DES Desired - strongly recommended but not requiring
grounding of the aircraft.
OPT Optional - does not effect flight safety.
OBS Obsoleted by a later change.
MEO Minor error or omission.
No VariEze or Long-EZ plans changes this newsletter.
SOLITAIRE PLANS CHANGES
SPC #15, MEO
Section I, Page 2-2. Add to the Spruce and Wicks parts list: 2 each K3000-3 nutplates 2 each K3000-4 nutplates 1 each spruce - 3/4 x 3/4 x 48"
SPC #16, MEO
Section I, Page 6-1, Step I. Sentence 9, delete the "and SRH-8 inserts" and add "install two K3000-3 nutplates onto SRH-10". Sentence 11 should read "wipe a thin coat of wax onto two AN4 bolts and two AN3 bolts". Change the SRH-8 in the next sentence to SRH-10.
SPC #17, MEO
Page A-7. WL21 on jig 58 and jig 105 should be WL20.
SPC #18, MEO
Section I, Page 8-1, Step I. The elevator cores should be cut to 34" x 4.2 x 7.0.
SPC #19, MEO
Page A-21, Section J-J. SSF-3 pivot bolt water line is 24.5 not 25.5 as called out.
SPC #20, MEO
Section I, Page 18-3, Figure 18-8. Canopy latch does not shown wood inset into the canopy frame as called out in the instructions. The wood is 1/4" birch plywood.
SPC #21, MEO
Section I, Page 5-1, Figure 5-6. Install the pitot tube on the right fuselage half at the water line and fuselage station not the left half as shown. We recently moved the position of the tow hook and had to reposition the pitot tube to make it work.
SPC #22, MEO
We forgot to build the fairing block between B.L. 82.5 and B.L. 93.5 on the wings at the trailing edge. This should be installed in Chapter 19 after the ailerons and spoilflaps are working. Use a block of scrap blue styrofoam and cut it as shown.

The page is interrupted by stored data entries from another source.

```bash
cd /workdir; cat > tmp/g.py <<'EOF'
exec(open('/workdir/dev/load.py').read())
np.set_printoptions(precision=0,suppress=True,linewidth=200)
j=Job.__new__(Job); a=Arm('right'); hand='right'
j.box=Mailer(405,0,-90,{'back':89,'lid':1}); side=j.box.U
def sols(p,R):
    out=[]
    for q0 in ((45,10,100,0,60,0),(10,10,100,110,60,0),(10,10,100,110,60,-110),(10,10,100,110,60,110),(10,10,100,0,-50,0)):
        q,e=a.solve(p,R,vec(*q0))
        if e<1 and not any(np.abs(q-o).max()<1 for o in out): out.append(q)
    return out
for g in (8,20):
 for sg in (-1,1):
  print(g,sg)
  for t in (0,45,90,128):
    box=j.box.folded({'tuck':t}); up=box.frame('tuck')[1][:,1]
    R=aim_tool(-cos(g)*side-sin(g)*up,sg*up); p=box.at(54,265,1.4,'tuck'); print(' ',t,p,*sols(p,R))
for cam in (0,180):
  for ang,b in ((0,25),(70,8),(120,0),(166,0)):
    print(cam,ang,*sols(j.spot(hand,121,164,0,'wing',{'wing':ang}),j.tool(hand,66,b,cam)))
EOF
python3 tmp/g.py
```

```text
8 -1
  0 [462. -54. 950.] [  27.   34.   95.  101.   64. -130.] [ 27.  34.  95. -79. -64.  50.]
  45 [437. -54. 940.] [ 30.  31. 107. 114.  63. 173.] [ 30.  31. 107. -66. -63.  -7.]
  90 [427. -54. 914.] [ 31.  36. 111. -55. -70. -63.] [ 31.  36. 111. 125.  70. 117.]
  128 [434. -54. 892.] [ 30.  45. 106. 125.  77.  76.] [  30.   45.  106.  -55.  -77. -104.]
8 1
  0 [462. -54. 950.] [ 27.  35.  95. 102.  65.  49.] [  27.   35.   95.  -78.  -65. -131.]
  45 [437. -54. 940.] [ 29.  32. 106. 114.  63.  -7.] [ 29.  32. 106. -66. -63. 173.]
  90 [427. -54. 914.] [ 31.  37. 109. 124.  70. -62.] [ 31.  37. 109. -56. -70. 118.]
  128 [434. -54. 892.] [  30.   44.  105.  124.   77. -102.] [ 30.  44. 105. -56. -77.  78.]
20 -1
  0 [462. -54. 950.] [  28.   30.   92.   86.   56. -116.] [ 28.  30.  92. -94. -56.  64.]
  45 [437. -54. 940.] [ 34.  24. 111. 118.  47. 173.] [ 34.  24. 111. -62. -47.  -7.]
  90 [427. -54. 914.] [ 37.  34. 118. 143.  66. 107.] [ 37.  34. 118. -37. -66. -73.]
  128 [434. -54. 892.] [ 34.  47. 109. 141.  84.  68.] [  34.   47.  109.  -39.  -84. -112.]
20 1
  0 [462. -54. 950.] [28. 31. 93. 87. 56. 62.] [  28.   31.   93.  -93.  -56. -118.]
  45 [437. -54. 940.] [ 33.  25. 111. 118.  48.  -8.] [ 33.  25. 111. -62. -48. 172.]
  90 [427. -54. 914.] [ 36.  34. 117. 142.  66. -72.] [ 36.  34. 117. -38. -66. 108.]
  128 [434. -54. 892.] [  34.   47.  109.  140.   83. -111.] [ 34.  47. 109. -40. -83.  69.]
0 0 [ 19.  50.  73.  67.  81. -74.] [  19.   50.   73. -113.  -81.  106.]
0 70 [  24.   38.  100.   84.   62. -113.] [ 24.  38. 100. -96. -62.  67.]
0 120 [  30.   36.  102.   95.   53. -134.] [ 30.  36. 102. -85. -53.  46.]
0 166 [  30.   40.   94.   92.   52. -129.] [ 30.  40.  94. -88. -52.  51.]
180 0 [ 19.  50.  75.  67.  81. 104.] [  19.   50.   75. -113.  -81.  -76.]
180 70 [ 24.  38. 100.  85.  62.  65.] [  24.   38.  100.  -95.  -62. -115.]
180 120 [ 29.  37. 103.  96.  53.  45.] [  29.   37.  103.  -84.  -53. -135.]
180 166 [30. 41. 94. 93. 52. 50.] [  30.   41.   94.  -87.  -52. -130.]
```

Remove the wings from the aircraft and disassemble the two SCS-110s from each wing along with the SCS-110A and SCS 109. Slide the SCS-211 tube inboard under the spoilflap. This leaves the area between the spoilflap and the aileron clean. Tape the trailing edge of the wing and the edges of the spoilflap and aileron. Bondo the ailerons into position with the aileron to wing assembly jig on Page A-17. Fit the foam block against the vertical shear web and between the aileron and spoilflap. Five minute the block in place and using a sanding board sand the top side of the foam to shape. This shape is basically a straight line between the aileron and spoilflap at any fuselage station. When the top is to contour, renew the tape around the edge of the foam and slurry the foam. Peel ply the last 1/2" of the trailing edge and layup 2 plies of UND at + 45 degrees lapping onto the taped area of the wing spoilflap and aileron. Knife trim on all the edges when ready. Turn the wing over, gray tape the wing, spoilflap and aileron and sand the foam to shape on the bottom. Pull the peel ply along the trailing edge, renew the tape edges and layup the bottom skin with 2 plies of UND at + 45 degrees. Fill the joggle at the trailing edge with micro, cover with peel ply and squeegee to contour. Knife trim at the edge of the foam all around when ready.
Remove the fairing block from the wing and reinstall all the hardware to activate the aileron. Remove the jig fixture to allow the aileron to move. Dig out the foam enough to allow the belcrank mechanism to operate throughout its range with adequate clearance. Do not remove all the foam. It is acceptable to remove all the foam down to the glass skin in areas where necessary. Remove the foam 0.5" on the ends to make a rib in this area. Slurry the foam and layup 1 ply of BID inside, lapping as necessary to allow it to follow the contour. Be sure and leave lots of room for the SCS 211 control tube. Knife trim all around when ready.
Fit the fairing back in place and be certain you have 1/16" clearance between the aileron and spoilflap. Sand as necessary. Micro the fairing in place, use fairly dry micro and be certain none drips onto the controls. After cure sand 1" onto the wings and the fairing for bond and apply 1 ply tape of BID at 45 degrees lapping 1" onto each part top and bottom. These should also lap onto the fairing above the aileron and the hinge line below. Peel ply the edges for transition.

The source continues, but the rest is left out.